Cancer Day 140 / Chemo Session 6/8: Hope I’m negative…

We just had a really nice weekend the three of us. It’s so nice having Elliott home and not travelling. We were able to forget about everything that’s going on and just enjoyed Evie and all the new things that she’s learning.
Today I met with my oncologist to get ready for my second to last chemo session on Thursday. Apparently I’m neutropenic 🙁 and right now I’m not cleared for chemo. I’m a bit worried as Evie has had a runny nose. I’m hoping it’s just teething. Both of us were shocked and my doctor said that she didn’t think I’d be immunosuppressed this time. So since I am then we’ll just be extra careful for the next few weeks.
My doc also extended my antibiotics for the remainder of my time on chemo as this is the first time in a couple months I’ve not wound up in hospital. I think after this is done I’m going to get some help healing from them.

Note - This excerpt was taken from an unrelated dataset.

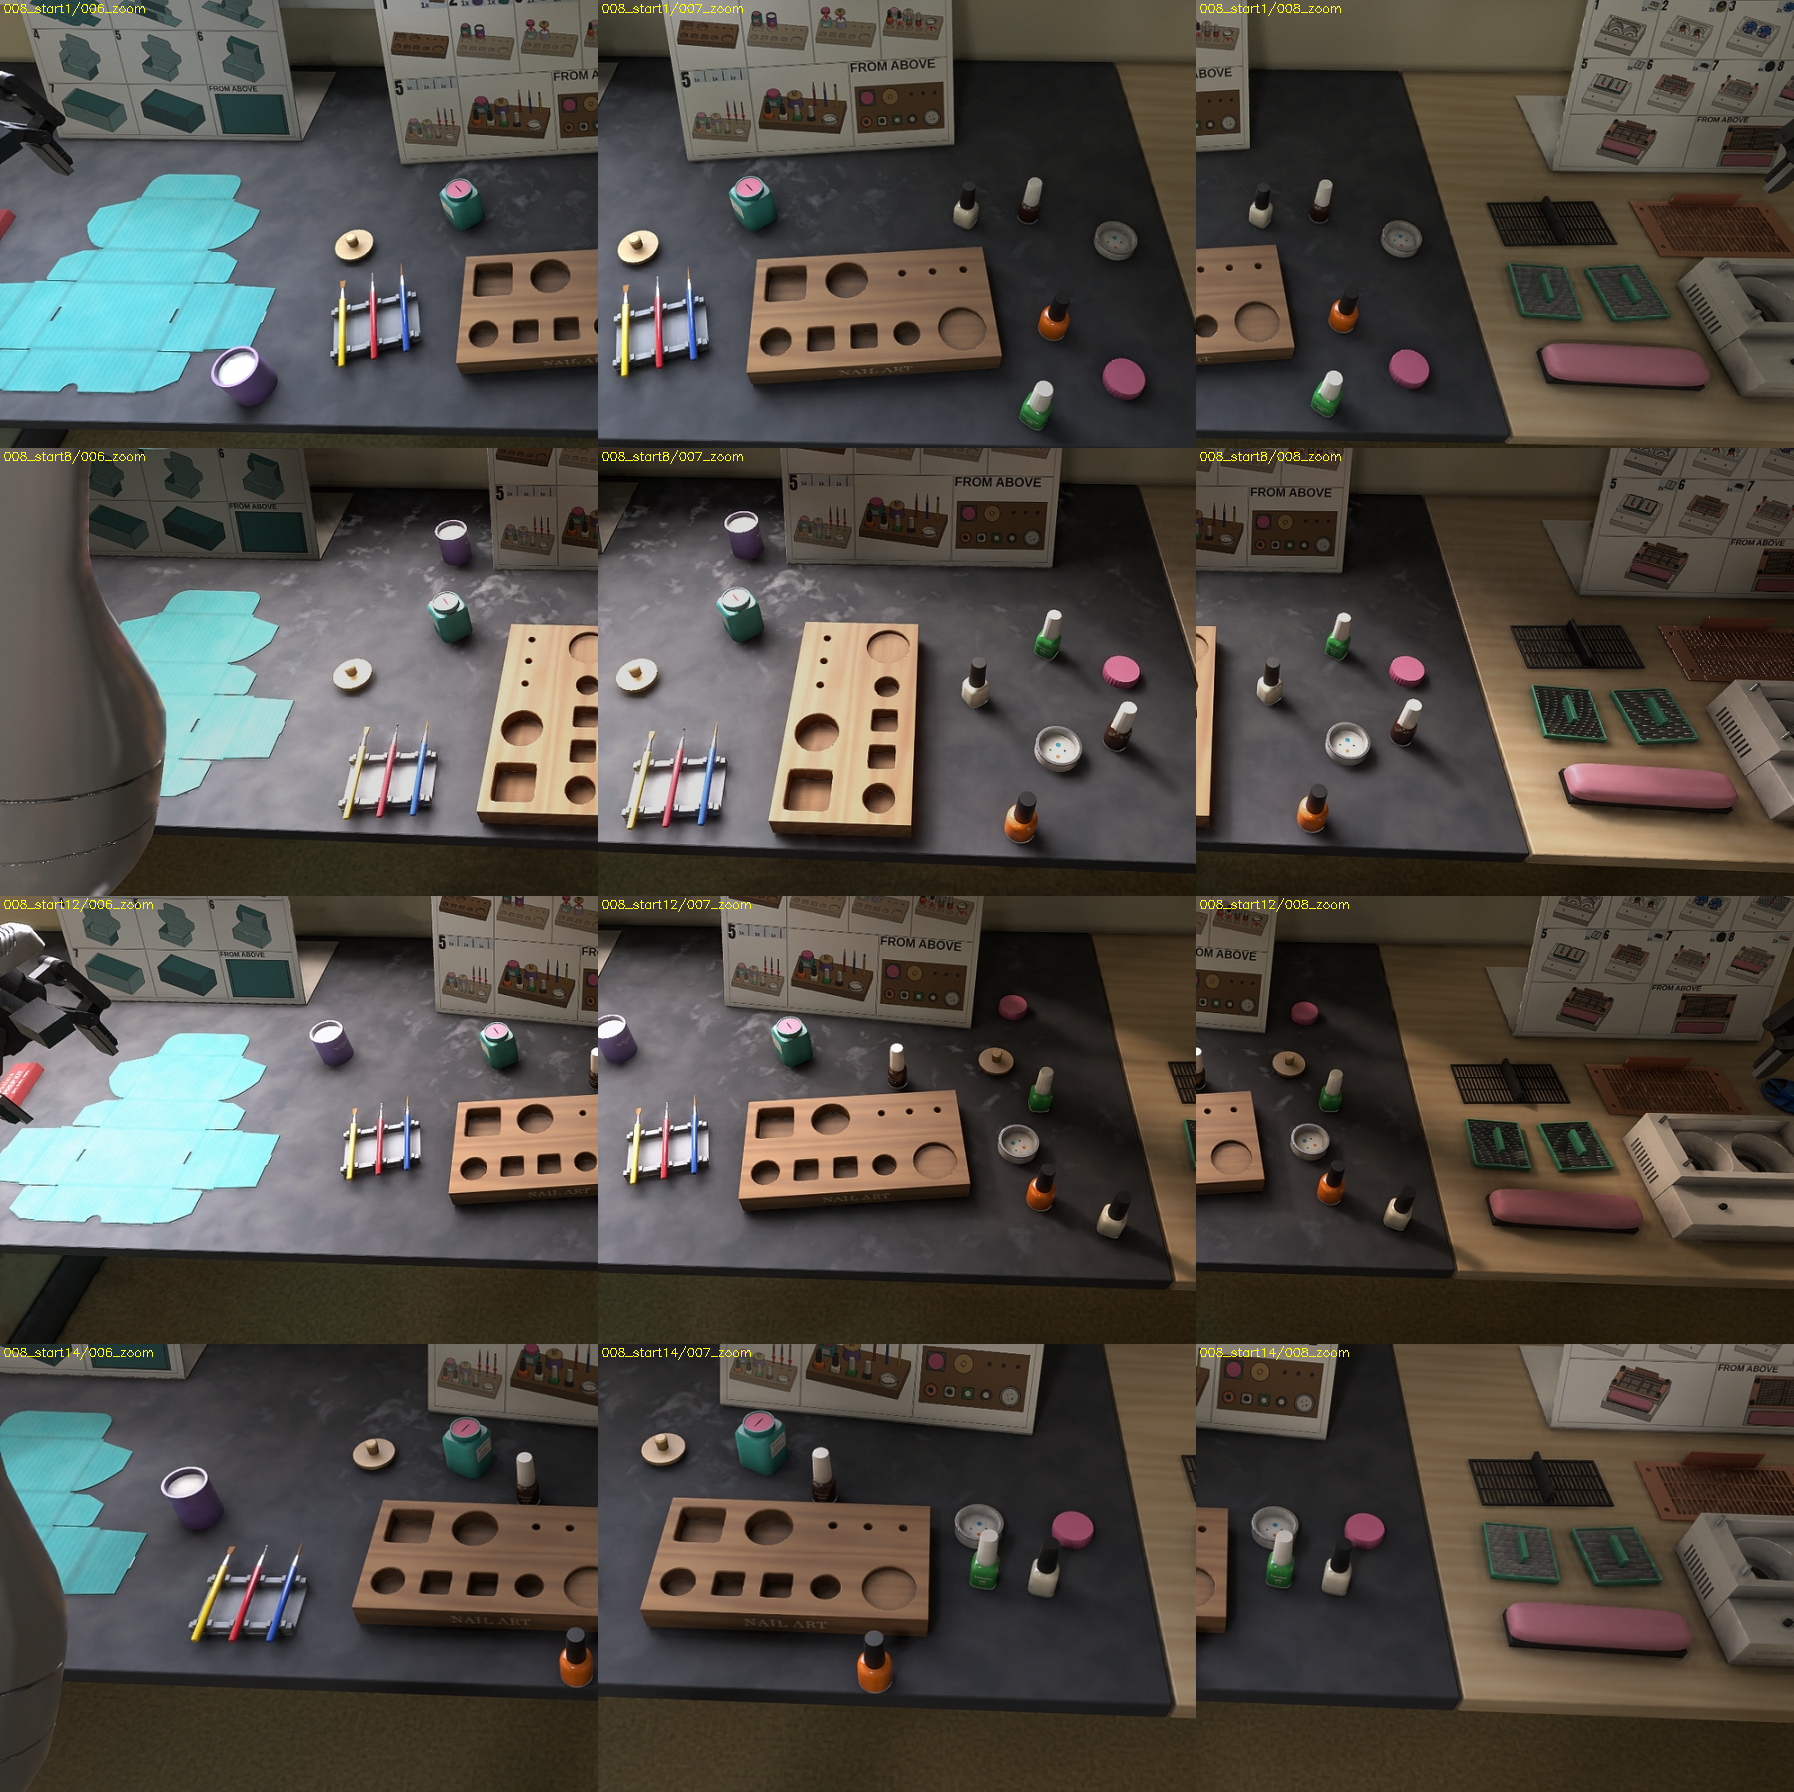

She was happy about my port removal being 10 November, and said if I’m BRCA Negative then I would start radiation the following week, that it would be every weekday and last for three weeks. I like knowing that if I’m negative, that this whole nightmare will be over before Christmas. She then said that if I’m positive that I could try to have surgery in November and then just be healing by Christmas. So we will see. I should get the BRCA results any day now….
I go back Wednesday for a meeting with a Breast Care Sister. I had a meeting with her in the beginning of treatment so they could do a check on my mental status. This is the midpoint check and then they will do another one at the end. In the same session I’ll have my blood tested again to see if I am fit for chemo on Thursday. I’m going to be so upset if I’m not okay. It’s just really weird, not that a person would physically FEEL neutropenic, because unless you get sick then it doesn’t matter. But this chemo treatment I’ve felt the best of all of them. Some pain, but nothing debilitating.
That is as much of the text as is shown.